Here we are, once again, thinking about The Making of the English Working Class. It brings to mind the Beatles’ lyric, “Let’s all get up and dance to a song that was a hit before your Mother was born.” Certainly, for my generation of left-leaning historians these musings could get pretty nostalgic. But what, beyond a trip down social history’s memory lane, compels us to return to Thompson’s classic? Of course, there are many reasons to think seriously about a book that influenced a generation of readers. But when does such a work slip across a line that separates the present from the past? If one now reads Herbert Marcuse’s Eros and Civilization, Régis Debray’s Revolution in the Revolution?, R. D. Laing’s The Divided Self, or perhaps Germaine Greer’s The Female Eunuch, most probably it is to learn about the by-gone Sixties. The Making, as it became known, can and should be read as a product of its day, as a political intervention, and above all as a book that inspired the wave of “history from below.” But Thompson’s book is also more.

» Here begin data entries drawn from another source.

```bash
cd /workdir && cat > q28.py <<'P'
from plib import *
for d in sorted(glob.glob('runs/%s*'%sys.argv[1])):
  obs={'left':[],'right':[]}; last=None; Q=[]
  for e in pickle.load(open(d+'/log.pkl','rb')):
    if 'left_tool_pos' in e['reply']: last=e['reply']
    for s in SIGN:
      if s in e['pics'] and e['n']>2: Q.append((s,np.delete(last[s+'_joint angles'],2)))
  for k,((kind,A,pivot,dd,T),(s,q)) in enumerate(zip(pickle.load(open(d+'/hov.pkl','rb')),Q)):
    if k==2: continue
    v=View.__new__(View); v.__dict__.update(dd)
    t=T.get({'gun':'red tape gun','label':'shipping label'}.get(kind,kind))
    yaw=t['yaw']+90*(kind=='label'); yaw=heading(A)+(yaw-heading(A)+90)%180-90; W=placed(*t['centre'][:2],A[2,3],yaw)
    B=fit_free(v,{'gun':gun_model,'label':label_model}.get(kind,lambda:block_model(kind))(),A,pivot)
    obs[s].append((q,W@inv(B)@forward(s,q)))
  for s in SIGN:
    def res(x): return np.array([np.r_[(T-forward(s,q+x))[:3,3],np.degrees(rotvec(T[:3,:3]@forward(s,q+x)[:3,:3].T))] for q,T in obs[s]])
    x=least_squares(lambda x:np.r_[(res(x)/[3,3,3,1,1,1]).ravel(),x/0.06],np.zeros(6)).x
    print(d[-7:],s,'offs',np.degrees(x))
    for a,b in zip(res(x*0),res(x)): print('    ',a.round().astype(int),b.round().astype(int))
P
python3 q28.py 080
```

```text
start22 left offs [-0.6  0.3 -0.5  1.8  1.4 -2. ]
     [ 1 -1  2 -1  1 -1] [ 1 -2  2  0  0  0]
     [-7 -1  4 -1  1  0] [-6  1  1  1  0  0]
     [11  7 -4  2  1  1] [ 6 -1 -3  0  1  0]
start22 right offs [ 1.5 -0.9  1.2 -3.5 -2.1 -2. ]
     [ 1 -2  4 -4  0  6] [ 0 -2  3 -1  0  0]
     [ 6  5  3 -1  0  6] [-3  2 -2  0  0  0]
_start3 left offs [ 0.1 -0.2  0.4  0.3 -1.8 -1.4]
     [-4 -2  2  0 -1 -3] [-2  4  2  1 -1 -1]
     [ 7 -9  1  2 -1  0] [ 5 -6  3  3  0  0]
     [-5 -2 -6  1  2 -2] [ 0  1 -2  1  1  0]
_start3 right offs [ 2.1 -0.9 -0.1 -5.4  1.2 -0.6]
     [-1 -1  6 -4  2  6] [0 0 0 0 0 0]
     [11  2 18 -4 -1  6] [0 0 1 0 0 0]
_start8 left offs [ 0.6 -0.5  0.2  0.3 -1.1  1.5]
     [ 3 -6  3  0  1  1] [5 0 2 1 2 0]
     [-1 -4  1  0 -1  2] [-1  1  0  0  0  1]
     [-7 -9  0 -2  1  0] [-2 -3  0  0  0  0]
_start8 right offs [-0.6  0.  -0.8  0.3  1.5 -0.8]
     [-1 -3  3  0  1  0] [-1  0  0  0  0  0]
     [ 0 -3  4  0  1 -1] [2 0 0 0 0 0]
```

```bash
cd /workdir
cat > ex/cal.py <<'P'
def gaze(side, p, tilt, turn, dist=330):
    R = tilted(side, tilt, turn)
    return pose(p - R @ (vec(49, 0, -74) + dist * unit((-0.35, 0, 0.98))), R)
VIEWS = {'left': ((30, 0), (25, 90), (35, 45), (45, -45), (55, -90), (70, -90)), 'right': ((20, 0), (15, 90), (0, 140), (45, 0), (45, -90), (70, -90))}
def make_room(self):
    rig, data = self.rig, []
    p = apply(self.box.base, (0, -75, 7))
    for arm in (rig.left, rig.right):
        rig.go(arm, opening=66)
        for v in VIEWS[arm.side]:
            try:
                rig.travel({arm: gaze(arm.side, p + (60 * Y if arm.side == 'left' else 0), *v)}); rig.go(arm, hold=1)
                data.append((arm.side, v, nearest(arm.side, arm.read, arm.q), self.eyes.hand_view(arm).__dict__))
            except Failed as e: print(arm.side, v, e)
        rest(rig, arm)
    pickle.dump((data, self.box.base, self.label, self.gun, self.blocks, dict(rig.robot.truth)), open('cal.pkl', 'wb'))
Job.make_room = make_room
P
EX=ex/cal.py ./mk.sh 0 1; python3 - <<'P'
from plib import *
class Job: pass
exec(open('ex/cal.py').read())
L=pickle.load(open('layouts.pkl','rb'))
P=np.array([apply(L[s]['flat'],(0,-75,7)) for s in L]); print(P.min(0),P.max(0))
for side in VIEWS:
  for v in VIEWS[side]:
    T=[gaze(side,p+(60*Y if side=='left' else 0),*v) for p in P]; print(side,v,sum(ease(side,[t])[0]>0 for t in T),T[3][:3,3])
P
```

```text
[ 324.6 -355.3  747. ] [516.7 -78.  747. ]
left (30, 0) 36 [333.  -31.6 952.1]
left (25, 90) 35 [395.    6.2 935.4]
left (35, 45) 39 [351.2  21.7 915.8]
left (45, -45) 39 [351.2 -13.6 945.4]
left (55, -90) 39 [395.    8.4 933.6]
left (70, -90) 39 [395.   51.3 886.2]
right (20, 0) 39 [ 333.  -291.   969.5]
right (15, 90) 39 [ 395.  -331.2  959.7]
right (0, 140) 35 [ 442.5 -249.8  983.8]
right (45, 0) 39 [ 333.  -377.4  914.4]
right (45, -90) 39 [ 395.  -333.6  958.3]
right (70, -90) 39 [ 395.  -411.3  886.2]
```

Elsewhere I have suggested what might be gained by revisiting an earlier concept of “culture” associated with Thompson and Raymond Williams as historians moved “beyond” the cultural or linguistic turn.1 As for language, one is still struck by Thompson’s imaginative understanding. In writing about religious “imagery,” he commented: “when we speak of ‘imagery’ we mean much more than the figures of speech in which ulterior motives are ‘clothed’. The imagery is itself evidence of powerful subjective motivations, fully as ‘real’ as the objective, fully as effective … in their historical agency. It is a sign of how men felt and hoped, loved and hated, and of how they preserved certain values in the very texture of their language.”2 In a lecture marking the thirtieth anniversary of the book’s publication, Carolyn Steedman quoted this same passage to illustrate the sort of attention historians needed to pay “to the materiality of the written word” in order to think about “other knowledges, other consciousnesses, in the making of the English working class.”3 On re-reading the book one comes across such passages that have not fully registered before; The Making retains a capacity to surprise the reader with a fresh invitation to reflection.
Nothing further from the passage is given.